Si l'on souhaite simultanément des effets d'investissement et d'appréciation de valeur, tout en étant capable d'assumer des fluctuations de prix plus élevées, le bitcoin, qui présente à la fois des caractéristiques d'actif risqué et d'actif refuge, pourrait être un meilleur choix.
Rédaction : JZ

Mi-avril, l’Iran a lancé une attaque contre Israël, ravivant brusquement les tensions entre les deux pays. Le bitcoin, surnommé « or numérique », a chuté de 15 % en deux jours, tombant brièvement près de la barre des 60 000 dollars.
Lors du déclenchement du conflit, le prix du BTC n’a pas suivi la tendance haussière observée au début de la guerre russo-ukrainienne, mais a plongé avec l’ensemble du marché face aux tensions internationales. Cela signifie-t-il que le bitcoin ne possède pas de caractéristiques d’actif refuge ?

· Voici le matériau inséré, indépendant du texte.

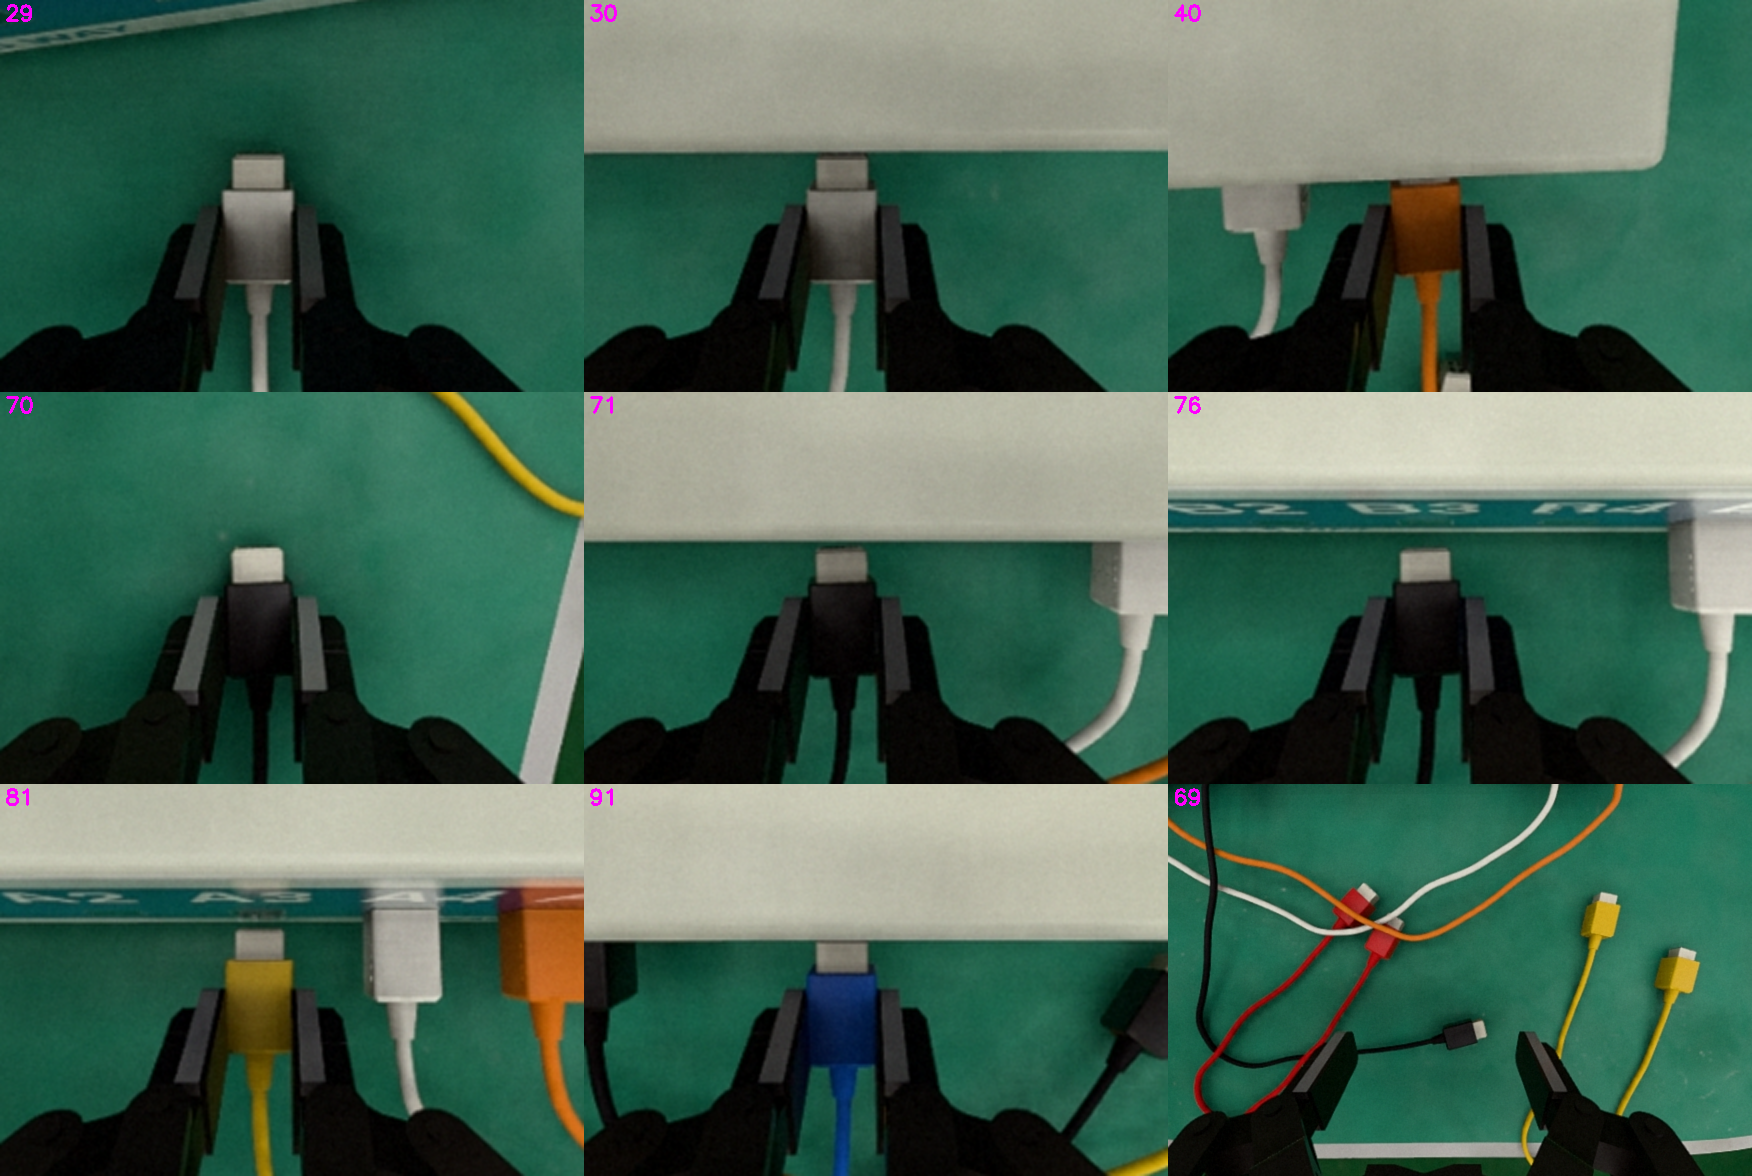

En réalité, lors de ces trois conflits internationaux, la trajectoire du prix du BTC n’était pas uniquement influencée par sa capacité ou non à servir d’actif refuge. L’adoption locale des cryptomonnaies, le fait qu’un pays soit soumis à des sanctions économiques, ou encore le recours à des campagnes de financement en cryptomonnaies par la population locale peuvent tous affecter le cours via les émotions du marché ou des cas d’utilisation concrets.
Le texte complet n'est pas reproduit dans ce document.